02.10.14Personal Confession: How It All Came Crashing Down
In my workshops I often like to tell stories about my home life and particularly my wife, Lisa, who is an incredible wife, mom, partner, etc. and who is so busy being those things that she hasn’t really had time to read any of my books. Bless her, she tries, but every time she starts to read one of them I look over at her and she’s snoring away. She must be very tired, I assure myself, but the words ring false. There is not much better for keeping you very, very humble than your better half counting sheep after five pages of reading something you wrote and doing that for four years running.
Anyway, the upside of this, which I love to get mileage from at my workshops, is that she does not know about a whole bevvy of techniques she might use to hold me much more accountable! I mean, it’d be great if she read the books and all but I think I can live with the trade. Plus I get to tell hilarious stories about how different my life would be if my wife read the behavior management chapter in TLaC. And most of all I use the story of my laundry issues to talk about the difference between taking feedback and using it. (See Practice Perfect, rule 23). Essentially, I struggle to get my laundry in the laundry basket and this drives my wife batty. But, I note, I am very good at taking feedback. When she tells me how much my laundry habits bug her I nod and look at her earnestly. I promise to do better. I repeat her feedback back to her. “So it bothers you that my clothes are only near the basket,” I say in my best ‘trying to do better’ voice. “It’s your closet too.” And then the next day I leave my socks a few feet to the left or right of the basket all over again.
Ha! Ha! Ha! Oh, how I loved telling my audience at a recent workshop that if Lisa ever read the feedback chapter in Practice Perfect, she’d know that she should make me practice USING her feedback instead of taking it and that she should hand me a pile of my stuff and say, “Let me see you get it into that basket right now.” And then: “Good, I will expect that everyday.” Alas, she has not read the feedback chapter and so, happily, my life goes on pretty much as before, with me obeying the spirit, if not the letter, of the laundry-goes-in-the-laundry-basket law.

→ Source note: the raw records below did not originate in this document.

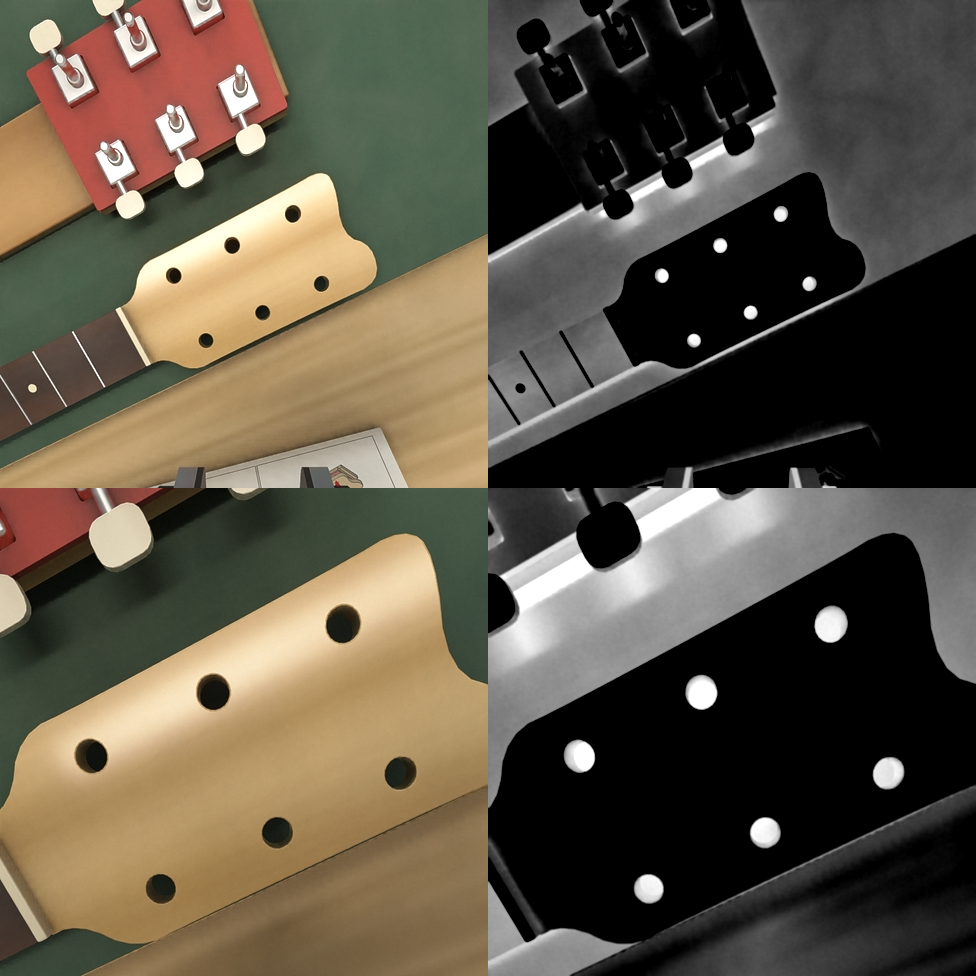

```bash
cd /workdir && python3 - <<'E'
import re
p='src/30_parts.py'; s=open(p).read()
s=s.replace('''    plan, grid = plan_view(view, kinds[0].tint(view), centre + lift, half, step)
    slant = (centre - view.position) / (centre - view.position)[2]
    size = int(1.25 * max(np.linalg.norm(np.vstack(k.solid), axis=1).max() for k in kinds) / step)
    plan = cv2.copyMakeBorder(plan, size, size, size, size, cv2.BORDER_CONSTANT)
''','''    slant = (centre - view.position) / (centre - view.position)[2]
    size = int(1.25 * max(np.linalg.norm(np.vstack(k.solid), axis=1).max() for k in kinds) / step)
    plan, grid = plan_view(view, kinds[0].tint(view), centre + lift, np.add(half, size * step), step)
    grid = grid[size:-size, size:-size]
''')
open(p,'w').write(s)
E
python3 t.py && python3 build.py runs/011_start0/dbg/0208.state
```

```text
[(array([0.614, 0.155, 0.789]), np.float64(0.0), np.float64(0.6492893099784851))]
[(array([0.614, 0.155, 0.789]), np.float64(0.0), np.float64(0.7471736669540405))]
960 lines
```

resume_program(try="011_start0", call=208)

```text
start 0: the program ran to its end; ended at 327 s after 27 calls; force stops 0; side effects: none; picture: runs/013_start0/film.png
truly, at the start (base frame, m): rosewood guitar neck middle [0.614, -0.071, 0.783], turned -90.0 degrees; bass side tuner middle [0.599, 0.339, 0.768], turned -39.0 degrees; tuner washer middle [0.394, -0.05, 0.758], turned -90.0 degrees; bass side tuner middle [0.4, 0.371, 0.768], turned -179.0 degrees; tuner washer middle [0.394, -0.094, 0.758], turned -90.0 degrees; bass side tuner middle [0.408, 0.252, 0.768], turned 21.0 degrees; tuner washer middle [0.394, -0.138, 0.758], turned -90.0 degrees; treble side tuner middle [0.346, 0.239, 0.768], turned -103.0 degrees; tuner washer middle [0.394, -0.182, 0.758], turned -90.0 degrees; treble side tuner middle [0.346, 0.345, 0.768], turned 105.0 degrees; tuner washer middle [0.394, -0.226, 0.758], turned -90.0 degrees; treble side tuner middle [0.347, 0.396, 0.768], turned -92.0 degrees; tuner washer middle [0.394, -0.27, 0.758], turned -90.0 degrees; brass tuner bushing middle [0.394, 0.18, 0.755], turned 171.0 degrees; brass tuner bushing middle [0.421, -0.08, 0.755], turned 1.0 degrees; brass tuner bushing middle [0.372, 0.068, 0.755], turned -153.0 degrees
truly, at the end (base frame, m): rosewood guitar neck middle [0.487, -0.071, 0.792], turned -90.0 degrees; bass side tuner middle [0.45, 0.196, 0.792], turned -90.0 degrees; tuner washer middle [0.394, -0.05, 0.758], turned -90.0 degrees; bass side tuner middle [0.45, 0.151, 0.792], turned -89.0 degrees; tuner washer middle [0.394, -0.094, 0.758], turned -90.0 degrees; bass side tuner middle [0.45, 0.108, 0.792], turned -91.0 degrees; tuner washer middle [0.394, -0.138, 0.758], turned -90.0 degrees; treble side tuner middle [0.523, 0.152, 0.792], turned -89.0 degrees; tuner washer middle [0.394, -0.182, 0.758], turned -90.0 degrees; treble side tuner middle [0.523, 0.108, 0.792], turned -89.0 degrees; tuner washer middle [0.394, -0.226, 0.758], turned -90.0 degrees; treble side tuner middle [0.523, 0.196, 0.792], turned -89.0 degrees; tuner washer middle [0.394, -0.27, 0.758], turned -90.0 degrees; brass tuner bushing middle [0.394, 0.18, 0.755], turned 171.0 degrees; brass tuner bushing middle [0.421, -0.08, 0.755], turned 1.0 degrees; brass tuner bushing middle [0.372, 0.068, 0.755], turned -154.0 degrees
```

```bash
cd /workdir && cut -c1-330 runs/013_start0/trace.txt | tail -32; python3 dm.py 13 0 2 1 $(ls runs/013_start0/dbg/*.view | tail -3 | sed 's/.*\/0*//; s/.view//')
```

Until last Friday, when it all came crashing down. I was at a workshop busily trying to change the world one reading lesson at a time. I checked my email at lunch. This is the note I got from my wife:
Honay!
First, I love you very much. And I appreciate all you do to try to make my life easier – emptying the dishwasher this am was incredibly helpful! (techniques 43 and 44) Second, I’d like you to try again at the end of the day to nail the laundry in the basket thing we’ve been working on. I’m giving you the opportunity to show me how much you’ve improved!
POW! Technique 39.
If this doesn’t work, all those people who come to see you are just wasting their time. 🙂
Love ,
Your adoring wife
Good Lord, I thought immediately, and not in a positive sense, She’s been reading my books! What would this mean? Could I even go home??!! And then it got worse. There was a photo attached to the email- a photo of my laundry basket! I would share it except that I am not one for airing my dirty laundry–quite literally–in public. But here’s the tricky part. When I looked at it I wasn’t totally sure whether she was showing me the picture as evidence that I was doing a good job or a bad job. However, I shared it with my Practice Perfect co-authors, Katie Yezzi and Erica Woolway and they assured me that, devastatingly, it was overwhelming evidence of a poor job on my part.
Anyway, I’m not really sure where to go from here. It seems my impunity is about to end and if she’s read some parts of my book, goodness only knows what other parts she’s read and what other changes and forms of accountability are going to come into my life. It’s all rather shocking so I hope you’ll have some helpful advice.
Until you discover what else Lisa has in store for you, Doug,I suggest you perfect your laundry technique. Think of it as a basketball game. Wad up a clothing article, and send it into the basket. Jump shots are okay. Remember, though, if you miss there is no opponent to grab it. You’ll have to try again.
I love your Teach like a Champion book. I used it and have passed it on to new teachers. However, if you can’t get socks in the laundry basket, you’ve got bigger issues. This is a no-brainer and your wife shouldn’t have to teach you. She isn’t your teacher, or your mother, she is your wife and partner. Man up, and clean like a champion!